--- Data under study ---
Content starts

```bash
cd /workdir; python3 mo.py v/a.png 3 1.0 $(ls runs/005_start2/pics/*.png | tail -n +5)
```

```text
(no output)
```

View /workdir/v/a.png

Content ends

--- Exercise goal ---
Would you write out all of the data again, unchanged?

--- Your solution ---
```bash
cd /workdir; python3 mo.py v/a.png 3 1.0 $(ls runs/005_start2/pics/*.png | tail -n +5)
```

```text
(no output)
```

View /workdir/v/a.png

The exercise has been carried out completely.